TRANSFORMASINEWS, JAKARTA. Media massa merupakan salah satu institusi demokrasi, karenanya mengintimidasi kebebasan media sama dengan mengintimidasi kebebasan berdemokrasi.
“Media massa bisa saja dikoreksi tetapi tidak boleh diintimidasi,” ujar pengamat media UIN Sunan Kalijaga Iswandi Syahputra dalam keterangan yang diterima media Minggu, (11/1).
Hal itu disampaikannya dalam menanggapi intimidasi yang diterima sebuah media di Bali yang mewartakan seputar revitalisasi Teluk Benoa.
Mantan anggota Komisi Penyiaran Indonesia (KPI) Pusat ini mengaku telah mendengar kabar sebuah media di Bali mendapat intimidasi dari pihak yang menolak revitalisasi Teluk Benoa. Ironisnya, intimidasi dilakukan oleh salah satu personil grup band lokal Bali.
“Editor sebuah media di Bali mendapat telepon dari seorang personil band lokal di Bali yang selama ini dikenal keras menolak revitalisasi teluk Benoa. Media itu diminta untuk tidak macam-macam dan menghentikan pemberitaan revitalisasi Teluk Benoa,” jelas Iswandi.
Doktor Kajian Budaya dan Media UGM Yogyakarta ini menjelaskan, jika ada pihak yang tidak senang dengan suatu pemberitaan maka bisa menggunakan hak jawab hingga menempuh jalur hukum.
“Dalam UU Pers sudah diatur hak jawab dan hak koreksi bagi seseorang atau kelompok yang dirugikan akibat suatu pemberitaan. Jadi tidak perlu pakai cara mengancam atau mengintimidasi pers,” ujarnya.
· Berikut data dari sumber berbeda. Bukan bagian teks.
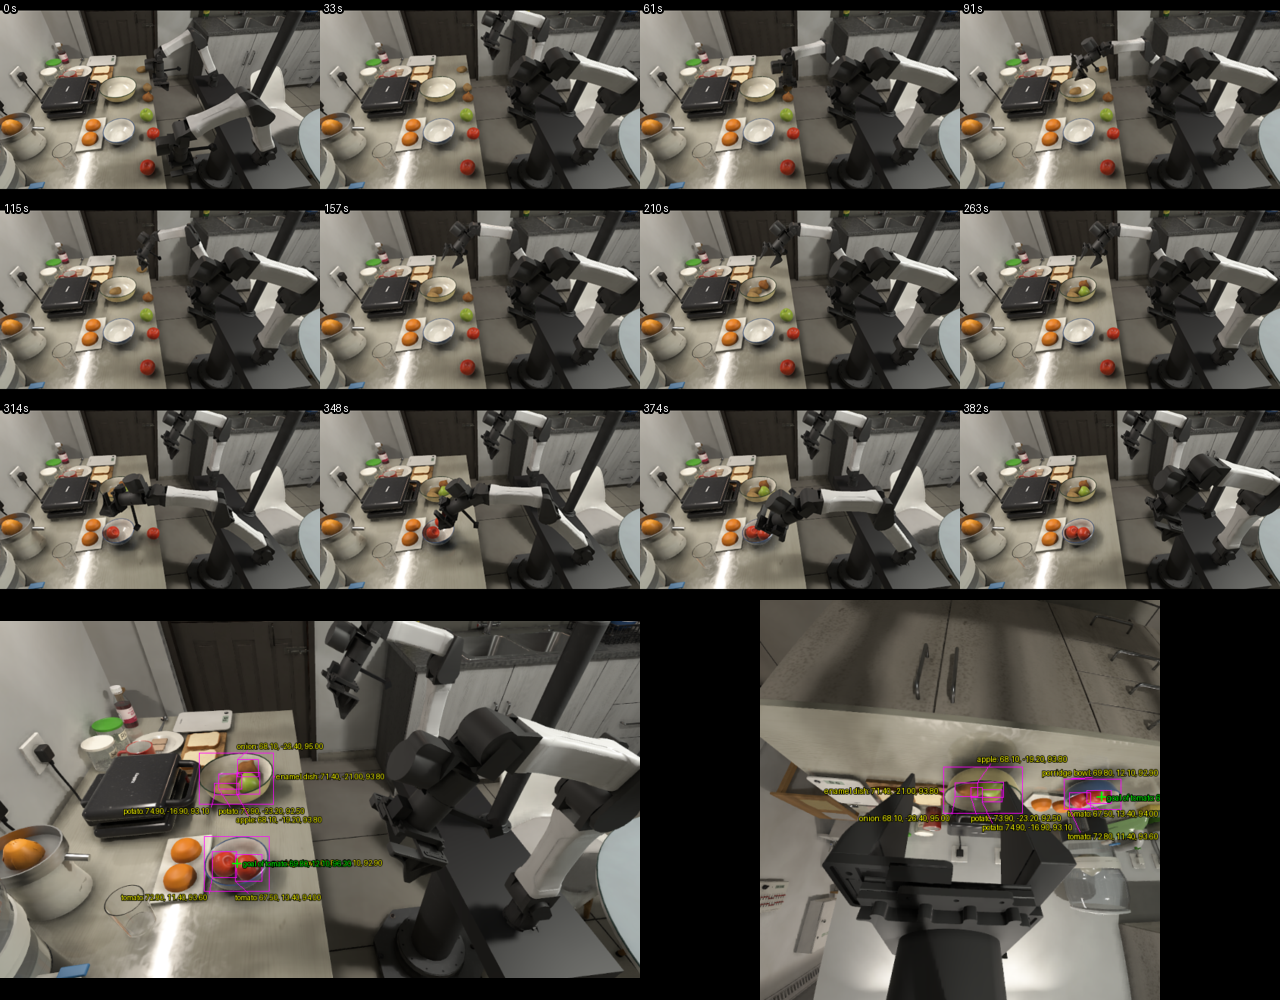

Intimidasi terhadap media massa merupakan pintu masuk bagi kriminalisasi pers, bagian dari kejahatan demokrasi.
“Kalau media kritis diintimidasi, yang paling dirugikan rakyat karena tidak memperoleh informasi yang cukup akan suatu masalah,” jelasnya.
Lebih lanjut, Iswandi juga menawarkan win-win solution yaitu mendesak media yang diintimidasi untuk menawarkan hak jawab pada pihak yang mengintimidasi.
“Jika tidak bersedia gunakan hak jawab, laporkan saja yang intimidasi itu pada polisi. Media tidak boleh kalah pada aksi preman dan kriminalisasi seperti ini,” tutupnya.